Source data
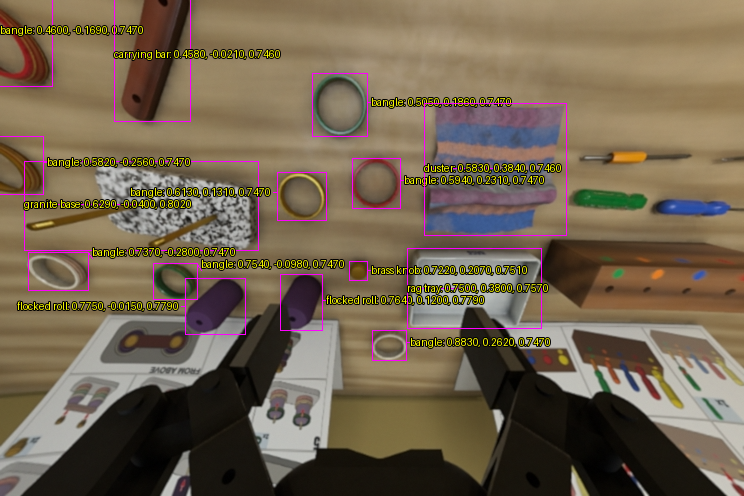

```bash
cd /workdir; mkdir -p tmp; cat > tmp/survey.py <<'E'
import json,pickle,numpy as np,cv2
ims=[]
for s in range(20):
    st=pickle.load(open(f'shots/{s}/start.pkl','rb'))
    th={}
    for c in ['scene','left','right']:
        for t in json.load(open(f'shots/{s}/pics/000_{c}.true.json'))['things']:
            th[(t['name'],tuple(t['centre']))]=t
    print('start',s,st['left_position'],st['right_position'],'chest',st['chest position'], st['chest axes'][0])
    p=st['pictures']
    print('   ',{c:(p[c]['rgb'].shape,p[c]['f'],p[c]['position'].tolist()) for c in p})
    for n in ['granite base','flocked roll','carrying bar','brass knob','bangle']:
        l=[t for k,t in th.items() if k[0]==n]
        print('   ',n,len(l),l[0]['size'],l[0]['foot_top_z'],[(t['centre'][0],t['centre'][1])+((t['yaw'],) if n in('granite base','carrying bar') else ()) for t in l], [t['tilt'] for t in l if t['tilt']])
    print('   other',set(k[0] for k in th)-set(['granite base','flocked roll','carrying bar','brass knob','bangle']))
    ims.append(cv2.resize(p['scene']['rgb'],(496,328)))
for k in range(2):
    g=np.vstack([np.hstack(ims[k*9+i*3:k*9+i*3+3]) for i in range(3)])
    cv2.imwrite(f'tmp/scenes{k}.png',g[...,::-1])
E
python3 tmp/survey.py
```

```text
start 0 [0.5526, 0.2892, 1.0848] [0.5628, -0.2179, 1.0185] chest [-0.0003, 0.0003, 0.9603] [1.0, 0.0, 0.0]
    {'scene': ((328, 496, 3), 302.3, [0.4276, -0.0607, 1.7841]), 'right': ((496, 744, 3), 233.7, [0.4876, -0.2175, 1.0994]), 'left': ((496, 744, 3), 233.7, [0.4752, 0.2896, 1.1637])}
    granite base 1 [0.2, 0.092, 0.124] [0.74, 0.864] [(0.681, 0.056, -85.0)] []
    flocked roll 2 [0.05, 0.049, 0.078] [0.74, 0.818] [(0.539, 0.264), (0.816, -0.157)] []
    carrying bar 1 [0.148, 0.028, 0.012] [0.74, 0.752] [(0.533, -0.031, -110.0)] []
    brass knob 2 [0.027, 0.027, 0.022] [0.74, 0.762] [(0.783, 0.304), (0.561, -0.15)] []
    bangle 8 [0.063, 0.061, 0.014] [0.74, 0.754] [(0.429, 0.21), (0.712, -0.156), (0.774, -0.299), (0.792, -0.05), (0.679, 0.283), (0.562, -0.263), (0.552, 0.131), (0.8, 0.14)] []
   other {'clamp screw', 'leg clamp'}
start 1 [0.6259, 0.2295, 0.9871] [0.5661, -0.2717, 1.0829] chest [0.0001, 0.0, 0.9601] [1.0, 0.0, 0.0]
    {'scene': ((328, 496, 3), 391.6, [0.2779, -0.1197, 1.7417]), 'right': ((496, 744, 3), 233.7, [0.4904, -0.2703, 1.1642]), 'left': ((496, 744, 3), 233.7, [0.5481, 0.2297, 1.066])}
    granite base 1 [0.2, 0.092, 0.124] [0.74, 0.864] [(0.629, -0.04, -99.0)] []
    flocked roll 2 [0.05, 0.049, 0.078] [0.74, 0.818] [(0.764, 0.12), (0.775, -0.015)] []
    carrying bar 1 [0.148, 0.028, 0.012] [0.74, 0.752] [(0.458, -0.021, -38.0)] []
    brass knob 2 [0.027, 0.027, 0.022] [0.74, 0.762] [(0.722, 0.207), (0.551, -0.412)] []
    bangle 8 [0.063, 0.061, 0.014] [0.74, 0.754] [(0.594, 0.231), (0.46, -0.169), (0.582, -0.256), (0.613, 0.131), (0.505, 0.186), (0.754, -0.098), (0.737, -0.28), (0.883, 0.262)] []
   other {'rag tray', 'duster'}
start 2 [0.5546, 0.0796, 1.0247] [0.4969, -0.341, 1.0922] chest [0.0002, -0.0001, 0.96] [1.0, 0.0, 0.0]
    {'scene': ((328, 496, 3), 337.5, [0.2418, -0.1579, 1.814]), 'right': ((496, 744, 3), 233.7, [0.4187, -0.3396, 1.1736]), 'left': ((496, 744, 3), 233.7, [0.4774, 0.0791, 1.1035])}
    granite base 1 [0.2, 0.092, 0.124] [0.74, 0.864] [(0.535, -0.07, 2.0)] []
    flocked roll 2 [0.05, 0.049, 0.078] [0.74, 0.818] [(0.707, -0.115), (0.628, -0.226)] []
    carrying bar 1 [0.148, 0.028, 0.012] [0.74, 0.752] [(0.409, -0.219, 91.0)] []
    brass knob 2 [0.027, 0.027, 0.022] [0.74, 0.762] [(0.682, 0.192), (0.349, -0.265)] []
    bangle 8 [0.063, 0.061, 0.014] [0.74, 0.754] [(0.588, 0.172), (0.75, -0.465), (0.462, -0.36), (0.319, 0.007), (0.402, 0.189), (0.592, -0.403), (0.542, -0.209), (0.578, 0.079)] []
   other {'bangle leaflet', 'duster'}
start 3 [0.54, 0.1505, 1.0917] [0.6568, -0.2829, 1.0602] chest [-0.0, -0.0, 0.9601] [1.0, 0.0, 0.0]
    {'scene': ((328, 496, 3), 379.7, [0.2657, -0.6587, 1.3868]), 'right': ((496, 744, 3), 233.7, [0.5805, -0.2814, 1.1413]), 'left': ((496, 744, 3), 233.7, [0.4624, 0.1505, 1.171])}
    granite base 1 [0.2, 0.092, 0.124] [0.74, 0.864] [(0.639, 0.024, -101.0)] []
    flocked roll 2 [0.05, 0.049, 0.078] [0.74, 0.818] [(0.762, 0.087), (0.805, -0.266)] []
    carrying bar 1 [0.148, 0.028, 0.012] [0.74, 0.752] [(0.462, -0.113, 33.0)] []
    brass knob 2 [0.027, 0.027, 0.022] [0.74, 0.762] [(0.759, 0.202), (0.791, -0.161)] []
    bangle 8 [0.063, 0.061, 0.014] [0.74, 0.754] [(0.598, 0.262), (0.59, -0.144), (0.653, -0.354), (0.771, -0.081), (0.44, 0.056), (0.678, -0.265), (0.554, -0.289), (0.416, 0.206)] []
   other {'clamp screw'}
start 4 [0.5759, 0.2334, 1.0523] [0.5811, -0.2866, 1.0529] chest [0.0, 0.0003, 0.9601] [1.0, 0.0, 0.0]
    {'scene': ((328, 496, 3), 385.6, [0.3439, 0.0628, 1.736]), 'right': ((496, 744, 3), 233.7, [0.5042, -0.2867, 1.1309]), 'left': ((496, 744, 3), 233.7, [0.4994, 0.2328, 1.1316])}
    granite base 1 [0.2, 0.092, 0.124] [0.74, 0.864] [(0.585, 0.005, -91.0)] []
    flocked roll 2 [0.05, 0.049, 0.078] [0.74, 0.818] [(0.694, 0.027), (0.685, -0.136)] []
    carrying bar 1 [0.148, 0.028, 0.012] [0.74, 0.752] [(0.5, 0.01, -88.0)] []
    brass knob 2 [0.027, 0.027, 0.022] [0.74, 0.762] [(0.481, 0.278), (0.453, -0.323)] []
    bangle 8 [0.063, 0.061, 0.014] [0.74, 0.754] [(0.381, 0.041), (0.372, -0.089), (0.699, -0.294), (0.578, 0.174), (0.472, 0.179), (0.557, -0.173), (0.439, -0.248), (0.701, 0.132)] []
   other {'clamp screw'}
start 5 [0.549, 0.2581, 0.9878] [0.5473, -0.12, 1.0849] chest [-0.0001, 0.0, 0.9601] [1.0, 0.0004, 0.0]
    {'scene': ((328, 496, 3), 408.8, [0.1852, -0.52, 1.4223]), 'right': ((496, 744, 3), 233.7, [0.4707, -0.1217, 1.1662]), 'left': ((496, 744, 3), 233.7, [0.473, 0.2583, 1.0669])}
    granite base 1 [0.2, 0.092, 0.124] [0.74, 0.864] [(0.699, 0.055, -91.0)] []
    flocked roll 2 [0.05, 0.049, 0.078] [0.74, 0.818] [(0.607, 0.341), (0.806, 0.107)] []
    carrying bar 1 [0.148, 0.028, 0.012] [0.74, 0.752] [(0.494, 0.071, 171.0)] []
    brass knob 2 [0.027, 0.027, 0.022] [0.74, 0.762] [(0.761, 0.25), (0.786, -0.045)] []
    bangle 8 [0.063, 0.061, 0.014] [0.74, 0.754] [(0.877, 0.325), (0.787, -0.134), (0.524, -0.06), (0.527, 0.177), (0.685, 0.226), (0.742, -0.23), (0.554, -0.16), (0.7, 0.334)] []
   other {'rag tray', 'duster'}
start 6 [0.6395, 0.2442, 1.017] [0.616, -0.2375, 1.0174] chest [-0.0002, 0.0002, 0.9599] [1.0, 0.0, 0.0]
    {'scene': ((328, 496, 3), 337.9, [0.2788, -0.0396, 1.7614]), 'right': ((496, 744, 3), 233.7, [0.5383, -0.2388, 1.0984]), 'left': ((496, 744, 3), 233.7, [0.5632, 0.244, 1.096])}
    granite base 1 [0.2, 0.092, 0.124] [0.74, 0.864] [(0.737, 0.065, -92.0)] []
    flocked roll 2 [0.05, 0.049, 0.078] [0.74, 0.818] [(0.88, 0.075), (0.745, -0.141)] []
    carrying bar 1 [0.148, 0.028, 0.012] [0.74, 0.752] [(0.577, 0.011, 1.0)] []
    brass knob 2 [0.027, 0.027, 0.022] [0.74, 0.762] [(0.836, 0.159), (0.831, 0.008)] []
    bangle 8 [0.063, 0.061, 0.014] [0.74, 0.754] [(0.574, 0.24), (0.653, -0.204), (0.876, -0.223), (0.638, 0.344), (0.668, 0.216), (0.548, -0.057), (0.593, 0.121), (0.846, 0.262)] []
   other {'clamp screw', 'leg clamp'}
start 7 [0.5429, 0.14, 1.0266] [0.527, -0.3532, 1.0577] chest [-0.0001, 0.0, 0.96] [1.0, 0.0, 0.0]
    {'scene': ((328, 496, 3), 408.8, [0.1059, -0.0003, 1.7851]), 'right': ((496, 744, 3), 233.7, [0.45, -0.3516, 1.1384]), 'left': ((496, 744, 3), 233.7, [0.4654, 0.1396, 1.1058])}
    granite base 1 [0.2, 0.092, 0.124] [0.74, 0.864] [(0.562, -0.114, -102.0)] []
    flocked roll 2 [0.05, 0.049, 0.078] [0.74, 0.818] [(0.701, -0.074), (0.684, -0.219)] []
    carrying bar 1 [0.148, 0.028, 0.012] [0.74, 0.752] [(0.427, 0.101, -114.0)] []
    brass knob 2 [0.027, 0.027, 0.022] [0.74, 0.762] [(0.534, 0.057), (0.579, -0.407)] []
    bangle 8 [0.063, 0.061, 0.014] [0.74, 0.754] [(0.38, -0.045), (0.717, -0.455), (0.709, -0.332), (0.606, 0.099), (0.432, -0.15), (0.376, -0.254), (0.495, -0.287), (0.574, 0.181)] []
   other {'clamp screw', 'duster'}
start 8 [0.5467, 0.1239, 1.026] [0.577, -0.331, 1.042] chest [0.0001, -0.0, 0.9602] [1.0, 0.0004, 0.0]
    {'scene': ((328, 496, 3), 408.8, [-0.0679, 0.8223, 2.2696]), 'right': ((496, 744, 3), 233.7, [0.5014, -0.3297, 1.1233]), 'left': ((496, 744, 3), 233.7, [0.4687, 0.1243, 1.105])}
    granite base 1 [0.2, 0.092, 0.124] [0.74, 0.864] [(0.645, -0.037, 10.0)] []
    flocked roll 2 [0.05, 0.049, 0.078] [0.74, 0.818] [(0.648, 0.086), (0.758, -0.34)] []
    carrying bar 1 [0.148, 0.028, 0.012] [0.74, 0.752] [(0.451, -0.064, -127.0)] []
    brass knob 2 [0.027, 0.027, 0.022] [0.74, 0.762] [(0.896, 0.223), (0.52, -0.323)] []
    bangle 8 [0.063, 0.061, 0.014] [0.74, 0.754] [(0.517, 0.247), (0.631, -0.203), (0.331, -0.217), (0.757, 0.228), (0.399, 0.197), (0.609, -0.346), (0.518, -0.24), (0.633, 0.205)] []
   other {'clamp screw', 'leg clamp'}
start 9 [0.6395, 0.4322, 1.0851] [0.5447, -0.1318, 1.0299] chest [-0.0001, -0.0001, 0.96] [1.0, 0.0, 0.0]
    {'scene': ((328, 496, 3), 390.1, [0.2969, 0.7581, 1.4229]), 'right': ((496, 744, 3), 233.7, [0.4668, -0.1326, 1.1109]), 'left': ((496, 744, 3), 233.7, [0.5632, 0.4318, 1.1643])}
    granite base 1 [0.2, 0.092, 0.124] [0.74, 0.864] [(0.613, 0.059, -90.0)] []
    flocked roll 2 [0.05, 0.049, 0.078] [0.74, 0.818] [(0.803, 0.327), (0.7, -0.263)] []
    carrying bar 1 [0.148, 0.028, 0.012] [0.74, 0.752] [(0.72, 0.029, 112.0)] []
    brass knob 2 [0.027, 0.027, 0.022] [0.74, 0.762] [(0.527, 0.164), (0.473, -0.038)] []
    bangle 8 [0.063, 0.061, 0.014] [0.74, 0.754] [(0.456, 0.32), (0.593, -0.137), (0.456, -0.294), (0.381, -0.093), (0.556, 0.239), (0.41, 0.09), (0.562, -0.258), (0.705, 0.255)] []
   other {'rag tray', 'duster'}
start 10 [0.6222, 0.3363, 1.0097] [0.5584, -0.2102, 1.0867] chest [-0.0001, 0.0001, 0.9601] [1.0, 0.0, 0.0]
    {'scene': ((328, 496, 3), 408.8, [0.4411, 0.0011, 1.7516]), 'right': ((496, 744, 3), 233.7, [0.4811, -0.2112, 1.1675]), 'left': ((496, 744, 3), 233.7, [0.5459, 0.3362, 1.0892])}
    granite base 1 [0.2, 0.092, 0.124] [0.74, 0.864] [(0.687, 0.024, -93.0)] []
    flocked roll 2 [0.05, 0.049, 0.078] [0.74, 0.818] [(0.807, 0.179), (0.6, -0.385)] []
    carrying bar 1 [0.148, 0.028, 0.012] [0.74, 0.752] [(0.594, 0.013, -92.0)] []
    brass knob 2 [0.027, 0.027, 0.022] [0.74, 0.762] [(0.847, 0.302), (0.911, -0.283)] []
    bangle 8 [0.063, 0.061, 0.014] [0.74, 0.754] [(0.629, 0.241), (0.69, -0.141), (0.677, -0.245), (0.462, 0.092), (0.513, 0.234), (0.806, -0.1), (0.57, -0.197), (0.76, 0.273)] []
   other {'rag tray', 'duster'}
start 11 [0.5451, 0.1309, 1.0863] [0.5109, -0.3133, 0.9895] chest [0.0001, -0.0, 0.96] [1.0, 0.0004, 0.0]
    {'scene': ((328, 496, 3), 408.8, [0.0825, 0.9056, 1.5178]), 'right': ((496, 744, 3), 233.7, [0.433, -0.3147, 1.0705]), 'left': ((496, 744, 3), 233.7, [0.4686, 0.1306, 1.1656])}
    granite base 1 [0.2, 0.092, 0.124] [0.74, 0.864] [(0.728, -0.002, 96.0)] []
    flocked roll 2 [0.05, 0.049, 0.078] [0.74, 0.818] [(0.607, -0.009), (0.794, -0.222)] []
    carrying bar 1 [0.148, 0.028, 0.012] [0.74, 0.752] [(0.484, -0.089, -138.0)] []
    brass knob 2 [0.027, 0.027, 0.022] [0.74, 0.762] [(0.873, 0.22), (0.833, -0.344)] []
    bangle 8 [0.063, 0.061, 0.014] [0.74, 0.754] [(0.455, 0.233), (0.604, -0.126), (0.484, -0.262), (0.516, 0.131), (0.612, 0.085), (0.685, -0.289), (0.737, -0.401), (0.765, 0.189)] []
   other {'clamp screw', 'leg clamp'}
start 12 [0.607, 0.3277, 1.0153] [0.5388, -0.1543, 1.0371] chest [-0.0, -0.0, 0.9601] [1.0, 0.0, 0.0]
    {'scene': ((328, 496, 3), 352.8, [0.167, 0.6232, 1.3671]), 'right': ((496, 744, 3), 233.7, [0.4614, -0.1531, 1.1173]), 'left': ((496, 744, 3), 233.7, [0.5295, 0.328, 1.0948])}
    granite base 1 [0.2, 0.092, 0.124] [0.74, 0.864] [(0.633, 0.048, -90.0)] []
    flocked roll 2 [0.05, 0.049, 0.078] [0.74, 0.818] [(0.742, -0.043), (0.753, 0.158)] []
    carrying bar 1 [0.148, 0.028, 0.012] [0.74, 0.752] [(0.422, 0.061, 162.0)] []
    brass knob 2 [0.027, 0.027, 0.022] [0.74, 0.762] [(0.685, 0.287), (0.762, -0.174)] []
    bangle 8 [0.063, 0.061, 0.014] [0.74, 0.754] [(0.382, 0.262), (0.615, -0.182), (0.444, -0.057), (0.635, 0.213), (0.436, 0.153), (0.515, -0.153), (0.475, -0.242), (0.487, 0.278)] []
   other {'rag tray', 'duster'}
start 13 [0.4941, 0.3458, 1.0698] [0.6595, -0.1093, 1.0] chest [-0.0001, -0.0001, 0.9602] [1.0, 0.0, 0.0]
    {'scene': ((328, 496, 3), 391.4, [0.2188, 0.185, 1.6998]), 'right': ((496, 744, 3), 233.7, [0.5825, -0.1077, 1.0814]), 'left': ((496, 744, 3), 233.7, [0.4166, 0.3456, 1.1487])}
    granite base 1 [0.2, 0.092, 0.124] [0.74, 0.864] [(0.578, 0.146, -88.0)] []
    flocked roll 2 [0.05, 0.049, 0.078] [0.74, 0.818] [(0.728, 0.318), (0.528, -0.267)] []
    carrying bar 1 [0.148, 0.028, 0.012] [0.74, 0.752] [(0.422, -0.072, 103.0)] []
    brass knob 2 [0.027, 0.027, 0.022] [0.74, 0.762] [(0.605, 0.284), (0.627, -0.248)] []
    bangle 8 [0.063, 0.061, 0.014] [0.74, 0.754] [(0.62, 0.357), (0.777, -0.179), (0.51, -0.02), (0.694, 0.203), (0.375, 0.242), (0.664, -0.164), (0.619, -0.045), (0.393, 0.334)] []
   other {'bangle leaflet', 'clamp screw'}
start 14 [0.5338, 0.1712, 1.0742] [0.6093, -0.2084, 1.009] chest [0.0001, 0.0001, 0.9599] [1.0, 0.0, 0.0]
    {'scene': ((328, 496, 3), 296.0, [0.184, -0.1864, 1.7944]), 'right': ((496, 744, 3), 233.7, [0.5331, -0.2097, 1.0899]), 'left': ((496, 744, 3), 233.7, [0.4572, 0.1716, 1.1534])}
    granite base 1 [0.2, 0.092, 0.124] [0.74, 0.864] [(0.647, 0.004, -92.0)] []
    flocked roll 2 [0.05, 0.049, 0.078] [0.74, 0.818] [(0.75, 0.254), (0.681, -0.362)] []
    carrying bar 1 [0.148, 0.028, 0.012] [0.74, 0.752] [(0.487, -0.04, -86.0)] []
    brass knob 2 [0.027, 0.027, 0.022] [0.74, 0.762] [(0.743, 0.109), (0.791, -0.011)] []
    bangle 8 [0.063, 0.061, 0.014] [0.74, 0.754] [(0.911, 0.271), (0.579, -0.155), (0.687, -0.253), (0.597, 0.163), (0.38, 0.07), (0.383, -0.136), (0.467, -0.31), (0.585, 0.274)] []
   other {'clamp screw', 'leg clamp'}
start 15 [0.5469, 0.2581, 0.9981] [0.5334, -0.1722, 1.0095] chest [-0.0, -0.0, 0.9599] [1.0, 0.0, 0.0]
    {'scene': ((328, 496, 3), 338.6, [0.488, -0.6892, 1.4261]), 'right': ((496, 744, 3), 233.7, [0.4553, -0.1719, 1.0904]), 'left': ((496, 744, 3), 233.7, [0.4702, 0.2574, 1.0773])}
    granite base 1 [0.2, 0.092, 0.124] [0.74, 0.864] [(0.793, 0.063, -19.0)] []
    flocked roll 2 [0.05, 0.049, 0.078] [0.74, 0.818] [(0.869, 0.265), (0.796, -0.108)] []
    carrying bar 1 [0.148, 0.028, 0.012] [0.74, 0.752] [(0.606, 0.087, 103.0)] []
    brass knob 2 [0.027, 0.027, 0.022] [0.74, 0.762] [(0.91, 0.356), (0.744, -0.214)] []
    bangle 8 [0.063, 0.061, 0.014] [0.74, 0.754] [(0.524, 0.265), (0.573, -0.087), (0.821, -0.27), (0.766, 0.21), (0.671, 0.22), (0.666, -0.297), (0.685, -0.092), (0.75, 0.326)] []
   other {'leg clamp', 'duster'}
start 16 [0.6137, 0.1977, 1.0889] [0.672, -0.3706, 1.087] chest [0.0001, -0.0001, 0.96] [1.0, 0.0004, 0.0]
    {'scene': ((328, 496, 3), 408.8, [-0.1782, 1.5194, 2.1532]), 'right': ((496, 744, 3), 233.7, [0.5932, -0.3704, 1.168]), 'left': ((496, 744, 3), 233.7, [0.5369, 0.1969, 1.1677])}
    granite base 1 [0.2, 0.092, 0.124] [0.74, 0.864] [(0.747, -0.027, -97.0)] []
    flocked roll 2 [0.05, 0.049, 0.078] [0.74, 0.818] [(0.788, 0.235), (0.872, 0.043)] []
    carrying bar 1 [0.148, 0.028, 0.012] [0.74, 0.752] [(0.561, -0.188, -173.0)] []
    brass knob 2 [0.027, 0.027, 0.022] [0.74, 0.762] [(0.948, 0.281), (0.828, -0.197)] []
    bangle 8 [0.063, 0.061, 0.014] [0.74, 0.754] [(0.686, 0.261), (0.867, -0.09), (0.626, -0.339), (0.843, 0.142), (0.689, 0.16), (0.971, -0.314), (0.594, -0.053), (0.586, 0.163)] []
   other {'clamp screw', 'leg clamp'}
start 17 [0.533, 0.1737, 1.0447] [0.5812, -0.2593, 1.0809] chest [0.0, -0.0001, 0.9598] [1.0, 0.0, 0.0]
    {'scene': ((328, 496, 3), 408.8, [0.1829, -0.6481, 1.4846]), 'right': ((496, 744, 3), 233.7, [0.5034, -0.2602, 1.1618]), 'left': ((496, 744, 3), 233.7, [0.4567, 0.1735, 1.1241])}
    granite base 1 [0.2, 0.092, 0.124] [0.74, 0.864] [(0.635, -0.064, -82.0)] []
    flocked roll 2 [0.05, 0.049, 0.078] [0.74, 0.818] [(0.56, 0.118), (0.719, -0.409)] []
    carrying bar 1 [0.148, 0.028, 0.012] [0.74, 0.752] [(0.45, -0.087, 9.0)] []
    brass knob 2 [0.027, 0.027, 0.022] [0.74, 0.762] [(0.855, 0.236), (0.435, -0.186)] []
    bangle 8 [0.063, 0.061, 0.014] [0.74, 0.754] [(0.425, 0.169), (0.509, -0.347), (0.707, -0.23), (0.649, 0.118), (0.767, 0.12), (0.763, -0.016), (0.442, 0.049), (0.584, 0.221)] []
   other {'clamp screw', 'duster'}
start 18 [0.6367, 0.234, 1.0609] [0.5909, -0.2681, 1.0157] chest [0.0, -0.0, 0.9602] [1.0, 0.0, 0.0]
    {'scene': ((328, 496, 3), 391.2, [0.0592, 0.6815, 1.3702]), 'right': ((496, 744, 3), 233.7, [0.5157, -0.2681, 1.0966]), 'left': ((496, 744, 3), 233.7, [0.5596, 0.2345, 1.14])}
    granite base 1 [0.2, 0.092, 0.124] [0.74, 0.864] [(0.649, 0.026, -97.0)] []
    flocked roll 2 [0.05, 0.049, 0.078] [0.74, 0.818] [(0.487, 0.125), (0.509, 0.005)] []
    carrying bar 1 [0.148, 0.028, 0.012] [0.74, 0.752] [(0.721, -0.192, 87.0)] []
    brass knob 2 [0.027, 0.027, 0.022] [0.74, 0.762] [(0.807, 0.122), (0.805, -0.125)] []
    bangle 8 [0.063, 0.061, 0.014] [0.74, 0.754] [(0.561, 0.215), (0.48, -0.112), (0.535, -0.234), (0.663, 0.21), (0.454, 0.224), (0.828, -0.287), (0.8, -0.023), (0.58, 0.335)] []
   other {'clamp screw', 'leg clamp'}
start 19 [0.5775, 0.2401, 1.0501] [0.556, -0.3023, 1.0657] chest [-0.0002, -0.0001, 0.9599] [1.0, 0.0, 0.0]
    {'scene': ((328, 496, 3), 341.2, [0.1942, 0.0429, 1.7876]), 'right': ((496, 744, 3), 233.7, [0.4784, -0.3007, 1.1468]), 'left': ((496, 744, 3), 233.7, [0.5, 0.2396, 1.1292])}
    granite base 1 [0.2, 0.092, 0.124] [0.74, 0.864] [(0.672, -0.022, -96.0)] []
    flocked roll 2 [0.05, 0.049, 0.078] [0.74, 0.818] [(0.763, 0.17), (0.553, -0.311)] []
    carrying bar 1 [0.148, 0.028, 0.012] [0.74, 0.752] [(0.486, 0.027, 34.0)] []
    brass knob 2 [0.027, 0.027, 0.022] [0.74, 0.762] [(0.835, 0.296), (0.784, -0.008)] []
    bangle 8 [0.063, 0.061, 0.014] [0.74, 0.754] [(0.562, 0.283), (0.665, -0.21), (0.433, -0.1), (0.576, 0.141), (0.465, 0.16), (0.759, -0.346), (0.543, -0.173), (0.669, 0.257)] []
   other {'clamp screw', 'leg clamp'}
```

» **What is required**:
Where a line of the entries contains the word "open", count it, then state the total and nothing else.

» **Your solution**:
2